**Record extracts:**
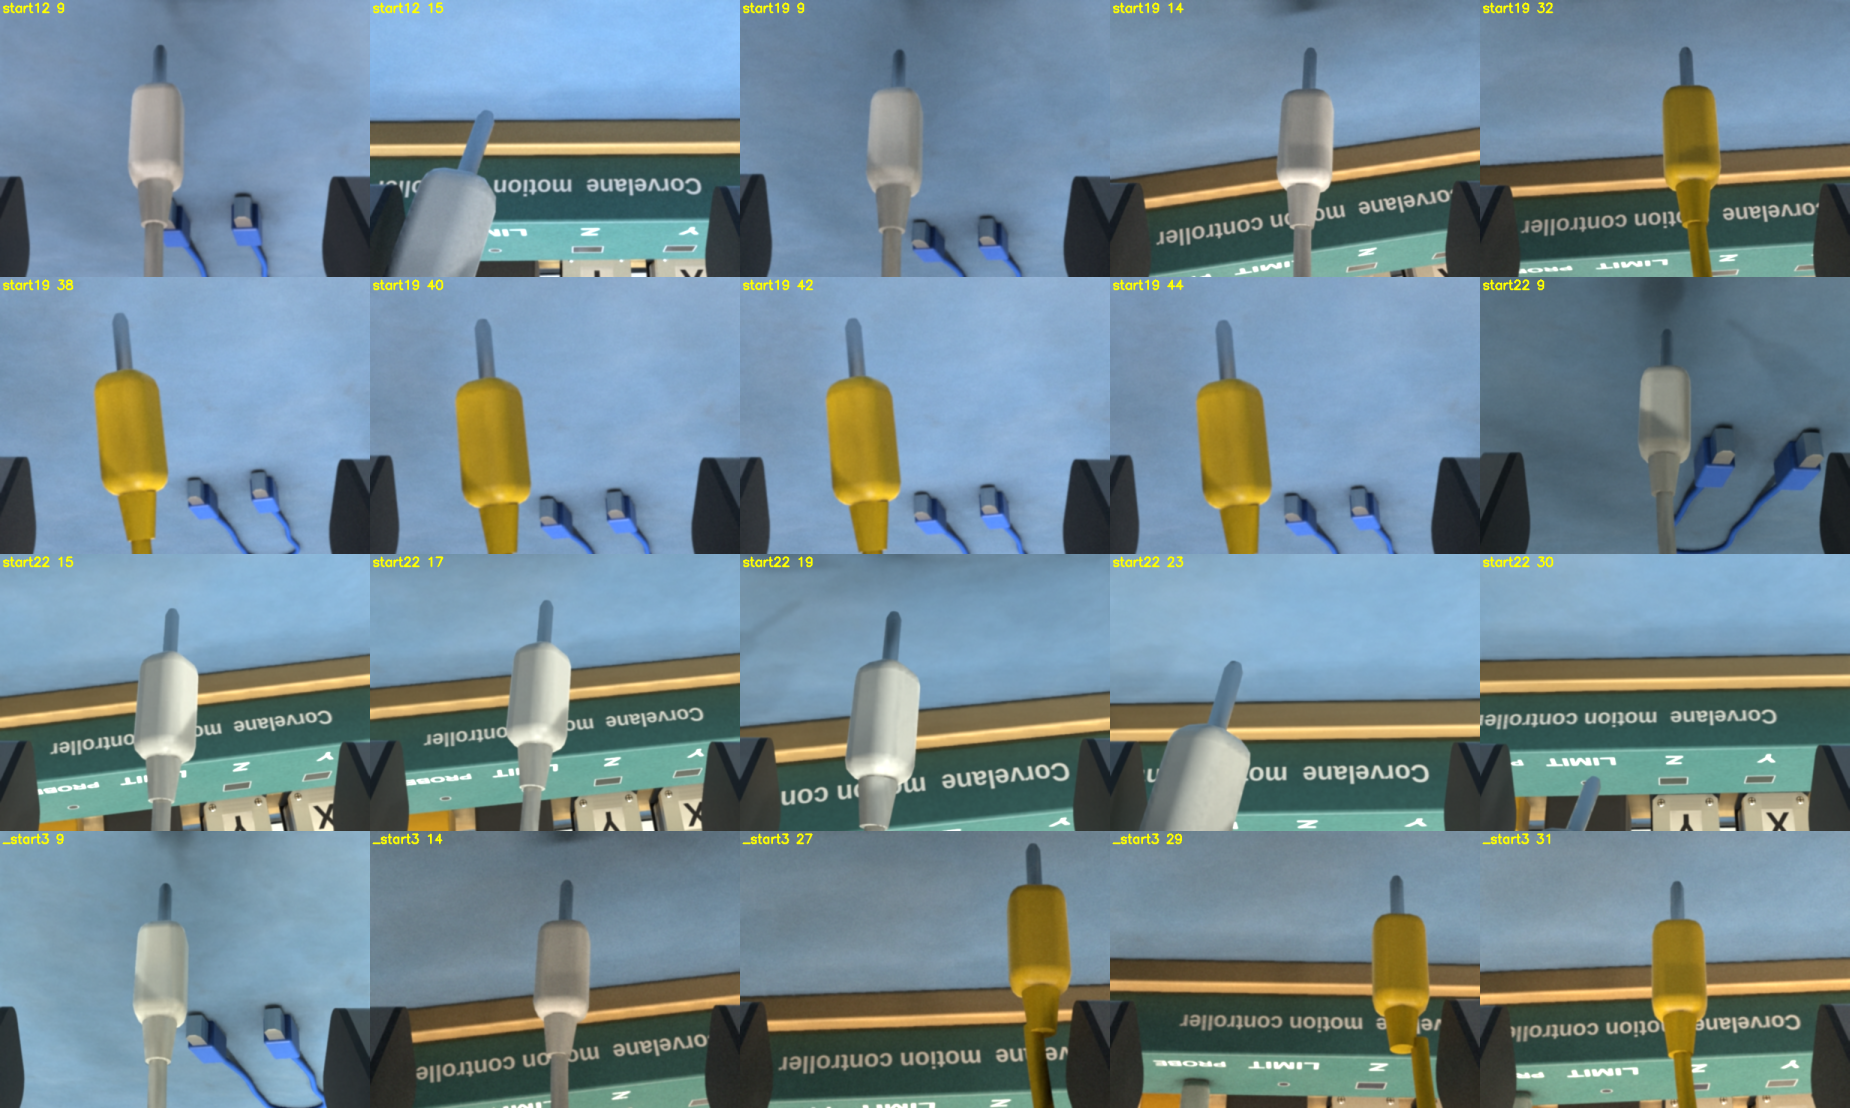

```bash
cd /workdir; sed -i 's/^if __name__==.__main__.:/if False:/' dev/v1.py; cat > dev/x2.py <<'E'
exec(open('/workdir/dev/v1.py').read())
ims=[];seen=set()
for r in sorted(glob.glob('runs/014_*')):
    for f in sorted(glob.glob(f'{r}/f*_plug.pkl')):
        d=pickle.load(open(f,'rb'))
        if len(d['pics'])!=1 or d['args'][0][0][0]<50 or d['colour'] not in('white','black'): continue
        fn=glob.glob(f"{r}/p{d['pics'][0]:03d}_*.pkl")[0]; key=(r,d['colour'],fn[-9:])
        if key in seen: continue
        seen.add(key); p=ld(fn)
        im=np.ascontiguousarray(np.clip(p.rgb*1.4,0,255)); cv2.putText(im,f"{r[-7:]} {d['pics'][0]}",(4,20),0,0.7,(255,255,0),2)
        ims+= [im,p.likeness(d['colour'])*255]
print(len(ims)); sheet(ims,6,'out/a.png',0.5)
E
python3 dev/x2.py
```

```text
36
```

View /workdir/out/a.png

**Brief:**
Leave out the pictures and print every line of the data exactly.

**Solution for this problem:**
```bash
cd /workdir; sed -i 's/^if __name__==.__main__.:/if False:/' dev/v1.py; cat > dev/x2.py <<'E'
exec(open('/workdir/dev/v1.py').read())
ims=[];seen=set()
for r in sorted(glob.glob('runs/014_*')):
    for f in sorted(glob.glob(f'{r}/f*_plug.pkl')):
        d=pickle.load(open(f,'rb'))
        if len(d['pics'])!=1 or d['args'][0][0][0]<50 or d['colour'] not in('white','black'): continue
        fn=glob.glob(f"{r}/p{d['pics'][0]:03d}_*.pkl")[0]; key=(r,d['colour'],fn[-9:])
        if key in seen: continue
        seen.add(key); p=ld(fn)
        im=np.ascontiguousarray(np.clip(p.rgb*1.4,0,255)); cv2.putText(im,f"{r[-7:]} {d['pics'][0]}",(4,20),0,0.7,(255,255,0),2)
        ims+= [im,p.likeness(d['colour'])*255]
print(len(ims)); sheet(ims,6,'out/a.png',0.5)
E
python3 dev/x2.py
```

```text
36
```

View /workdir/out/a.png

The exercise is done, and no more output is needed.